Are There Life Insurance Policies Without a Waiting Period?
There is a type of permanent life insurance called “guaranteed issue life” insurance that has no waiting period before a death benefit would be paid to the beneficiary. For this to happen, an application with money must be submitted by the applicant.
Guaranteed issue life is unique. It has no medical questions on the application, and the insurance company will issue a policy to anyone who applies who’s within a certain age range (typically 45 years to 85 years of age), regardless of their prior health history. This means that someone who is 70 years old and has terminal cancer could apply for, and be issued, a life insurance policy.
To prevent this from happening with guaranteed issue life insurance policies, companies will often have a “graded death benefit” as one of the policy’s features. The graded death benefit means that the insurer will only pay a portion of the policy's face amount to the beneficiary for the first 2-3 years that a policy is active.
For example, a $50,000 life insurance policy could only pay $10,000 in death benefits during the first 12 months the policy was in force, $25,000 then next 12 months, and then pay the entire $50,000 after the policy was in force for 36 months. This is commonly the case with guaranteed issue life, or what is known as “final expense insurance.”
The Waiting Period for Insurance Payouts
In addition to there being a waiting period from when you apply for life insurance until it’s in force, there can also be a waiting period from when your beneficiaries submit a death claim form and when they receive the actual payout from the insurance company. Processing the death claim can take as little as two weeks, or it can be months if the death is being investigated by the insurance company.
If your loved ones will need immediate financial support when you die, it’s advisable to have money set aside for this in a savings account or money market account where they can have immediate access to the money they need. This will help them immensely while they wait for the life insurance payout.
Survivors often need money immediately for things like:
- Final medical bills
- Funeral costs
- Burial costs
- Outstanding loans
- Credit card debt
- Other expenses
In addition to money set aside in bank accounts, temporary life insurance or a policy with no medical exam can provide a faster payout.
Making Sure Your Beneficiaries Can Access Your Death Benefit
To help your beneficiary access your death benefit when you die, be sure they know that a policy exists and that they’ve been specified in the policy to receive the death benefit.

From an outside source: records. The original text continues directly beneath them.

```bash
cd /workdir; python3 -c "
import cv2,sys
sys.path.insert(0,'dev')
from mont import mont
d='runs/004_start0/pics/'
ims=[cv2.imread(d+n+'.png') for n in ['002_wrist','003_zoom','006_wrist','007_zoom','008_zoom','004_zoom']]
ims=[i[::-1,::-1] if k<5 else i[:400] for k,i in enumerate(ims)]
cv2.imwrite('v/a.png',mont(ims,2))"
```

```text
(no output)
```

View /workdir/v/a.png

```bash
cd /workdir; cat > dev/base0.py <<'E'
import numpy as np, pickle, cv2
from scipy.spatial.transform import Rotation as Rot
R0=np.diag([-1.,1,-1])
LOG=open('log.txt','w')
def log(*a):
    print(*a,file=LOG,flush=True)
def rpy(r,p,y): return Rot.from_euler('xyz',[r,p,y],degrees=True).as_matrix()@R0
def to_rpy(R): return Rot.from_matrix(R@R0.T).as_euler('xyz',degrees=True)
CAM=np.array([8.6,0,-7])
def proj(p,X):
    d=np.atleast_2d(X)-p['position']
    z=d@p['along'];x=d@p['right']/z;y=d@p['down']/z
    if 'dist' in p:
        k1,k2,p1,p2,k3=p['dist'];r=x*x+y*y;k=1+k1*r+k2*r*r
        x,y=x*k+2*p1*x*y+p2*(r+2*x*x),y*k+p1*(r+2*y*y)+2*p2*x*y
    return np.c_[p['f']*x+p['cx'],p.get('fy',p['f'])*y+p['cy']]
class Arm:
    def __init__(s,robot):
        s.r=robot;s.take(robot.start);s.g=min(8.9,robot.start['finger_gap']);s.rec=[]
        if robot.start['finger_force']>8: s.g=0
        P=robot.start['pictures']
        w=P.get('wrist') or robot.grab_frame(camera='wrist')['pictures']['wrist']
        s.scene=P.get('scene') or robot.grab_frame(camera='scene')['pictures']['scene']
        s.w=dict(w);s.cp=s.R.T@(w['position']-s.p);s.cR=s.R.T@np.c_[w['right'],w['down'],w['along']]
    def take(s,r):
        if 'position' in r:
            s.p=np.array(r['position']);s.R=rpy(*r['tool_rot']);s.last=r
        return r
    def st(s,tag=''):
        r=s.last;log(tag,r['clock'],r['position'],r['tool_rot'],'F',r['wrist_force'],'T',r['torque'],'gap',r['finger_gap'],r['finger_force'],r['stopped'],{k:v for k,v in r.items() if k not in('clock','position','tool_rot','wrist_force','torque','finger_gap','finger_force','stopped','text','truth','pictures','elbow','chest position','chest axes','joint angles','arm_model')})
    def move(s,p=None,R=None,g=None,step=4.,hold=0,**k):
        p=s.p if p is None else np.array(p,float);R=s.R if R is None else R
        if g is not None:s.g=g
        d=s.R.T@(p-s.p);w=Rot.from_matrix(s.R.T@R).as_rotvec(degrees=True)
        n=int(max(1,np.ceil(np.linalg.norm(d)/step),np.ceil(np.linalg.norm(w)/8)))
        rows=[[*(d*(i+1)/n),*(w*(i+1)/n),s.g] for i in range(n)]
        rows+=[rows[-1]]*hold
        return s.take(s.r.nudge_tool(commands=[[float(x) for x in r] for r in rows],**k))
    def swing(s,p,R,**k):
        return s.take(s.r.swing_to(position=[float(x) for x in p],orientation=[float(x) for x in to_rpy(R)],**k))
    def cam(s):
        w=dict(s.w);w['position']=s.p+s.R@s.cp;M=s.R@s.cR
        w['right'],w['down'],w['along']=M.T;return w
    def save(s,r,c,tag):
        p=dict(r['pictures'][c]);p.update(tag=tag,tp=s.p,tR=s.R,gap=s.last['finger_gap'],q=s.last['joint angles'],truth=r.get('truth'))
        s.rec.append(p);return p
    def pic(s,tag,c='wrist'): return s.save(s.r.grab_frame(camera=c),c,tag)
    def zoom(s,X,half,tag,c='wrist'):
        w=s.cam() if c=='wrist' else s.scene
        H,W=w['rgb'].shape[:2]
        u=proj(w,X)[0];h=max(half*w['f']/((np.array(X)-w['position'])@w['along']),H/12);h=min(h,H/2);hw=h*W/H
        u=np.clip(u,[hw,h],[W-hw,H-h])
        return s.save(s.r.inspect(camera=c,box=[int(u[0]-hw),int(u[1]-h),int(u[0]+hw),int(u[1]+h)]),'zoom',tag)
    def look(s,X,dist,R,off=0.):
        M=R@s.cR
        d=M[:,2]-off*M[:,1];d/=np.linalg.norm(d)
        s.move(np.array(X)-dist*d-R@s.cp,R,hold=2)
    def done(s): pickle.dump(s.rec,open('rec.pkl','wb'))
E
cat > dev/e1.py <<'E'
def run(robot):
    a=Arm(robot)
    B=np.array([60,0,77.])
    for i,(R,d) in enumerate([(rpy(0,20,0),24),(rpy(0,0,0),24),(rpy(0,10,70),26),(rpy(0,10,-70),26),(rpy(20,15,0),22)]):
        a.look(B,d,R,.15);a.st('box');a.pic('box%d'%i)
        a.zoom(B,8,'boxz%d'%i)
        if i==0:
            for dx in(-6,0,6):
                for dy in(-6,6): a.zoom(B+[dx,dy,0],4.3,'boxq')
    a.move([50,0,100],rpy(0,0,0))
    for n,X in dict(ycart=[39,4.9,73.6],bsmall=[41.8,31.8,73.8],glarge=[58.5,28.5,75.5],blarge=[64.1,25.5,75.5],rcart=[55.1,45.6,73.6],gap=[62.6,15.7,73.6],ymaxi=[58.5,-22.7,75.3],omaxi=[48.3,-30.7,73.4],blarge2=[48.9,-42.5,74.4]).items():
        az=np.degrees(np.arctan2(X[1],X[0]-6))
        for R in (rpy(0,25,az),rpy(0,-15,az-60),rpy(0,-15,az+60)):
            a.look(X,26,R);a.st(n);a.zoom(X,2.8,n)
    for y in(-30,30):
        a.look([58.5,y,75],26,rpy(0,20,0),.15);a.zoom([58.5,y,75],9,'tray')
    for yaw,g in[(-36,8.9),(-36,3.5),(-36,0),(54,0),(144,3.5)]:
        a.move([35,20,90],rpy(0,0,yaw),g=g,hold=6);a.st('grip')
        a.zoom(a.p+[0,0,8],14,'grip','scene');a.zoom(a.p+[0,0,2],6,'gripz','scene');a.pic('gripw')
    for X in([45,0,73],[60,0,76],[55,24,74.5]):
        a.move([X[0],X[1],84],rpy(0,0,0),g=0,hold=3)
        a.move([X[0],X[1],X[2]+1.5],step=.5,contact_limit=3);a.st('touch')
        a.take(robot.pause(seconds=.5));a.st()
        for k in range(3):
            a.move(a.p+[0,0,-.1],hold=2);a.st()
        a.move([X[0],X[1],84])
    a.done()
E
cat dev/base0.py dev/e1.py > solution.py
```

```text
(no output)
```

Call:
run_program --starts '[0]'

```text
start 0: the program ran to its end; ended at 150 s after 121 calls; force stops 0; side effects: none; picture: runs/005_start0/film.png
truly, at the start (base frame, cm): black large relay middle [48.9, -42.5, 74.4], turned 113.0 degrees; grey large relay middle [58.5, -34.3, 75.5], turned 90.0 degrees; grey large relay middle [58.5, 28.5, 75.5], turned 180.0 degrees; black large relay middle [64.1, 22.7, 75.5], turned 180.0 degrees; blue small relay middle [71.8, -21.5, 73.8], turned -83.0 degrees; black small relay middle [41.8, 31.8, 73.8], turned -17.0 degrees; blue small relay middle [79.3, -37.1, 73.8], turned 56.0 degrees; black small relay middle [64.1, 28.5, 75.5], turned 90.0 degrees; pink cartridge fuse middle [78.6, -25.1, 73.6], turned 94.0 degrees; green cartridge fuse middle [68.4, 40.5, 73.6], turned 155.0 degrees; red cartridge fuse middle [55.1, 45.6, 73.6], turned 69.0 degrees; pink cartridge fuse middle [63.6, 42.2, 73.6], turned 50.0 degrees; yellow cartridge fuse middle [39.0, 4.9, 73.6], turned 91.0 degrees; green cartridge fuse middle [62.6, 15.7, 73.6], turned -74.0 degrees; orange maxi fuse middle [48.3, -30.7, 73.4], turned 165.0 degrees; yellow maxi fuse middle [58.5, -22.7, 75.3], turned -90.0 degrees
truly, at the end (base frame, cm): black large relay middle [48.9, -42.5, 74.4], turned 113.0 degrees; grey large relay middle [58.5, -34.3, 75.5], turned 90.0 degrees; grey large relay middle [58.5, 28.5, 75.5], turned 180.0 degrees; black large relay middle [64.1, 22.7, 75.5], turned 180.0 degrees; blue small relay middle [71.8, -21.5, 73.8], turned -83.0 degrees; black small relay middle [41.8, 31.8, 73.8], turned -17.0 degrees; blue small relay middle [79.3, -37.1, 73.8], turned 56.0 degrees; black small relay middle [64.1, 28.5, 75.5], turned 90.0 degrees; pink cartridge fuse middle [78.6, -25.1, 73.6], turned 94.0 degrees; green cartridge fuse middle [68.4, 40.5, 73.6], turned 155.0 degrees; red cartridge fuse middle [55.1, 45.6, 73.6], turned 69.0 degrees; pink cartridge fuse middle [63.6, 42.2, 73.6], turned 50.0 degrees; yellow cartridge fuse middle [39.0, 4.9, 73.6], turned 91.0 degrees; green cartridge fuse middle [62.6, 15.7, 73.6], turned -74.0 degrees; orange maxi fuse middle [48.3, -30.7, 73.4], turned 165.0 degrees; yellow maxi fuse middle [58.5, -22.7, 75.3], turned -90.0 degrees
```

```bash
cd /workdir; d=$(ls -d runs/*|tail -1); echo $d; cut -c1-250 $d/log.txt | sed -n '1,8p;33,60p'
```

Each year, millions of dollars of life insurance proceeds go unclaimed because the beneficiary didn’t even know that there was a life insurance policy in force.
It’s important to know how long you need a life insurance policy to be in force when you die for your beneficiaries to receive a payout, too. Be sure to ask your life insurance precisely what that time period is with their company.
Also, be sure to completely read the terms and provisions that are specified on the application itself. That’s what will hold up in court if the life insurance company contests paying the claim, saying that the insurance never went in force.